Damn it. He refused to love the woman. He just wouldn’t do it. He wasn’t going to take a chance that he could turn ugly on her. He’d just keep her. Tie her to him. He was very experienced at sex and she wasn’t. Keep her hot for him, wanting him. That was the key. Forget love. Jack was full of it. That way was disaster. This way he could keep her forever and never feel so much as a twinge of jealousy. Keep his emotions out of it and be safe.
Ken wiped sweat from his face and began to walk in the narrow corridor of cement, finding his way through the maze with nothing but Mari’s touch to guide him to her, because one way or another—he
had
to reach her.
CHAPTER 15
Mari caught the bars of the window on her door and shook them, her gaze on the two men circling each other.
“We don’t need the guns,” Sean said.
“No, I can beat you to death with my bare hands,” Brett answered.
“Stop,”
Mari entreated. “Brett, stop.”
“Shut up, Mari,” Brett slammed a hamlike fist against the door, sending her heart into overdrive. “I’ll take care of you later.”
The camera in the corner made a slight whirring noise as it changed angles to better capture the fight between the two men. Mari’s breath stilled in her lungs.
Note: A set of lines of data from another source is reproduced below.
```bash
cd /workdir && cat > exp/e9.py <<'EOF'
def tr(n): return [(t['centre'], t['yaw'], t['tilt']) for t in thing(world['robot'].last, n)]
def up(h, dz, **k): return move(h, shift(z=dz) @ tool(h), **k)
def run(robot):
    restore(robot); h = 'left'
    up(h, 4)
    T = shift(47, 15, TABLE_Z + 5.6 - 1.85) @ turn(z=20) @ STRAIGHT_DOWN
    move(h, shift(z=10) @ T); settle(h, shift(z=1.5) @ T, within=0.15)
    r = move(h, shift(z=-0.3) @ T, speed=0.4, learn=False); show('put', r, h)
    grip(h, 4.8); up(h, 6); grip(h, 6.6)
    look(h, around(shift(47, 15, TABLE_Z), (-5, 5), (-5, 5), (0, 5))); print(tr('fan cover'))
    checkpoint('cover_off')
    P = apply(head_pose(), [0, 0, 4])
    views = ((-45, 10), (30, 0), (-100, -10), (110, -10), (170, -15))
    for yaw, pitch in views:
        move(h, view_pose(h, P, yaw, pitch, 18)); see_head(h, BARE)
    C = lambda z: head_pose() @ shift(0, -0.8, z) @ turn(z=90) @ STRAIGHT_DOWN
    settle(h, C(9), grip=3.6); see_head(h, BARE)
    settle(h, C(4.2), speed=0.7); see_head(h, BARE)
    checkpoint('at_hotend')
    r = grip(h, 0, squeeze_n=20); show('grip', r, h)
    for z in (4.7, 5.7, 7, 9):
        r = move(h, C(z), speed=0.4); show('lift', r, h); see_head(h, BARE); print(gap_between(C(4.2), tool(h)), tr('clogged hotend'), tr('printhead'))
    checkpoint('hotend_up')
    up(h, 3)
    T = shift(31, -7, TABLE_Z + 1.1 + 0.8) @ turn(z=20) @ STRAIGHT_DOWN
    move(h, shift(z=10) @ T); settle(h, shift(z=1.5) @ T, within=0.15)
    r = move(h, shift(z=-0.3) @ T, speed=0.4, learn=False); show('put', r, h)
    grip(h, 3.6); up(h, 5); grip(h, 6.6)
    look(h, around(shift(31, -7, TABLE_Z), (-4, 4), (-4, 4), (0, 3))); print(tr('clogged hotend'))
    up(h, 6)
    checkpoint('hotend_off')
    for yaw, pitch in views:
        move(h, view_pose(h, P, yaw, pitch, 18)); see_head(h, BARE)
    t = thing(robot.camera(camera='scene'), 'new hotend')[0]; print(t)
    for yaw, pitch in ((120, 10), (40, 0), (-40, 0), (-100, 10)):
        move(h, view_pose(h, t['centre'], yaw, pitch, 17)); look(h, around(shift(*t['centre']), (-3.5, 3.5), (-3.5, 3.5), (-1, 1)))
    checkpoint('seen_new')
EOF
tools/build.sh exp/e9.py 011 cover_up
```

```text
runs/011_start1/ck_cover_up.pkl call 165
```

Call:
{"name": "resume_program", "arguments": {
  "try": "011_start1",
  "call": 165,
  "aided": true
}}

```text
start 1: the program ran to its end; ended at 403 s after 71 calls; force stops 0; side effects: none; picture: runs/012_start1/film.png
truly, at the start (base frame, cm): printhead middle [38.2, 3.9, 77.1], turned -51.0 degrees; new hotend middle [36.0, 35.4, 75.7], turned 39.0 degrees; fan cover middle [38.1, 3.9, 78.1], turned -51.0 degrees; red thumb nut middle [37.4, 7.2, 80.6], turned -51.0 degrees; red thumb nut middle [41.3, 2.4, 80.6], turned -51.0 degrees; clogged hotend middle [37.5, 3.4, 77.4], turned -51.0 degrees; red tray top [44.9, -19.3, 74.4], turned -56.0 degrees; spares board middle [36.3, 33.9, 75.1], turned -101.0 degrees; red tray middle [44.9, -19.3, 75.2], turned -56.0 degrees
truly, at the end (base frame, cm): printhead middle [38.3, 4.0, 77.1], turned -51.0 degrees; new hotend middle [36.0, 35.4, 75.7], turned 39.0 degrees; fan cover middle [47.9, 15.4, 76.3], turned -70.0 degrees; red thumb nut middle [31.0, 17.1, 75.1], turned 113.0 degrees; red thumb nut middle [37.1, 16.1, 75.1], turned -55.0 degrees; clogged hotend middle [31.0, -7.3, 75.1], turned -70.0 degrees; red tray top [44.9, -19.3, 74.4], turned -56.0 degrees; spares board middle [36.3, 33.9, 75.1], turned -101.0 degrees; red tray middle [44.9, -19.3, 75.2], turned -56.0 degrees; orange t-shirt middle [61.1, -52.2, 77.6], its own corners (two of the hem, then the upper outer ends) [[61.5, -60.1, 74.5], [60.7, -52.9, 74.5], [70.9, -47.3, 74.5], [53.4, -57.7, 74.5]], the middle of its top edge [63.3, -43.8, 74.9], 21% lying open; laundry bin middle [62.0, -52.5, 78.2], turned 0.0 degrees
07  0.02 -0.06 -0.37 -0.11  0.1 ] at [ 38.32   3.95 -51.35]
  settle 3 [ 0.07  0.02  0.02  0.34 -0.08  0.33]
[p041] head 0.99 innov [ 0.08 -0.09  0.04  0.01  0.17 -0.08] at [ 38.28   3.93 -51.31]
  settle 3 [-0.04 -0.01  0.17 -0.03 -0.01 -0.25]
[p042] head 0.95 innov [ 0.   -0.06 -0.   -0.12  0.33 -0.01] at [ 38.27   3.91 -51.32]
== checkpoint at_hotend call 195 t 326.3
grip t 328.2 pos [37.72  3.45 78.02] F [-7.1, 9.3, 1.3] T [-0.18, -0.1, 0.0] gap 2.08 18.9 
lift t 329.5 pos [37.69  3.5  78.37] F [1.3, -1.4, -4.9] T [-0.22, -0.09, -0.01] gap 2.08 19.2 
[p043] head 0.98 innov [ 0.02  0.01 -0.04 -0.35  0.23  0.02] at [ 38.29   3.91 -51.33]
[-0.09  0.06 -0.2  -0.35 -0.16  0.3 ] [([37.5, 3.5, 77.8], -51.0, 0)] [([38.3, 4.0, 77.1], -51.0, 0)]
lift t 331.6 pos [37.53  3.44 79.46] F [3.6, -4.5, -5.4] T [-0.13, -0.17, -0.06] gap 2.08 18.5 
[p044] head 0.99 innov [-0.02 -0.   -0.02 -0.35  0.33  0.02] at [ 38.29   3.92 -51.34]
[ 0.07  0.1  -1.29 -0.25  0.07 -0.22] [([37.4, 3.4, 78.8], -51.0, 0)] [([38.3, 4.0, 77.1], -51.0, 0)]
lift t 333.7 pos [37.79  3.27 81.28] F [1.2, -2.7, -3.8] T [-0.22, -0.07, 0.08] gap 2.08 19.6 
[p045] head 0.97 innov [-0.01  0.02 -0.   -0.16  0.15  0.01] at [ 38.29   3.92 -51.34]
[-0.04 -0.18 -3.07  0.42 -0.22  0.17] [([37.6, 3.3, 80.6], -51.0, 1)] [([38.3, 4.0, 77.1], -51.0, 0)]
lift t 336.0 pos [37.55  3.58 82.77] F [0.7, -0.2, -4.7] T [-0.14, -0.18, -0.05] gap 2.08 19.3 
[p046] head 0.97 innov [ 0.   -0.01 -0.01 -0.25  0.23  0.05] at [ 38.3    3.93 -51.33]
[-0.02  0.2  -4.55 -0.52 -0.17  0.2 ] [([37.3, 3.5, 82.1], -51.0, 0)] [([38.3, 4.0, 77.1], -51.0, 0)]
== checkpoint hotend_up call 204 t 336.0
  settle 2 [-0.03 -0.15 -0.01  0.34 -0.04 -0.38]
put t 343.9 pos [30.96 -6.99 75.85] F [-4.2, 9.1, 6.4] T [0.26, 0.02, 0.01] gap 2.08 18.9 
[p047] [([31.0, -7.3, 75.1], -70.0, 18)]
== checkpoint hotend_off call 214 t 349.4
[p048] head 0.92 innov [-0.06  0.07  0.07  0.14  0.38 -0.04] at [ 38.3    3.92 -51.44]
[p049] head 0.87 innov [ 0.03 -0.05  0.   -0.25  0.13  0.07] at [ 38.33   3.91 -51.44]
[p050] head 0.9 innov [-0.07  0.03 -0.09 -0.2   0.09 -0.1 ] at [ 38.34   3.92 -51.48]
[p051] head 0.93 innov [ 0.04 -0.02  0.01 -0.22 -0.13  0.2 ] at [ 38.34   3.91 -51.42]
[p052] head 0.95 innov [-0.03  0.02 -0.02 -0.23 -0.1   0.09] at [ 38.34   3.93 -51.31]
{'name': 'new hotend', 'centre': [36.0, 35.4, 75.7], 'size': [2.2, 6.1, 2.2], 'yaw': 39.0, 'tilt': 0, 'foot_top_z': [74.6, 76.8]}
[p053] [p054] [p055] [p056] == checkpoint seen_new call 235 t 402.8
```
In that moment she suddenly understood what was happening. The entire compound was a laboratory experiment, and everyone in it was a participant. Whitney wanted emotions running out of control. He wanted to see if he could manipulate men into a killing frenzy. He wanted to see if he could indoctrinate them to murder their own children if the child didn’t meet the stringent standards for supersoldiers. And he wanted to see if the mothers could have a strong enough hold on the men to keep them from doing so. He was testing human nature. Maybe whoever was funding him didn’t know the extremes he was going to, but he’d already killed one of the seven women he’d begun training, and if Whitney had his way, the others could just as easily die.
Mari and her sisters were not soldiers. This had never been their home. They were lab experiments, nothing more, and if they wanted to survive with body and soul intact, they had to escape. They had to quit talking about it and make it happen—and soon. Immediately.
“Sean, don’t do this. It’s what they want—what
he
wants.” She felt the need to save him, a fellow soldier, a man sworn to do his duty and carry out orders. She’d always respected him as a soldier, respected his abilities even when it had become clear he no longer considered her and the other women part of the unit. Whitney had done something terrible to him to change his personality, to turn him into another Brett, brutal and without the ability to decipher right from wrong.
“Back off, Mari,” Sean hissed, eyes on his enemy.
“If you do this, there’s no going back. He’ll have you for murder. Don’t you see, you’ll be as much a prisoner here as I am.” It was already too late for him; she had known it almost the moment he’d come for her and he’d acted so out of character. The man with a ready laugh was gone, and a stranger had taken his place.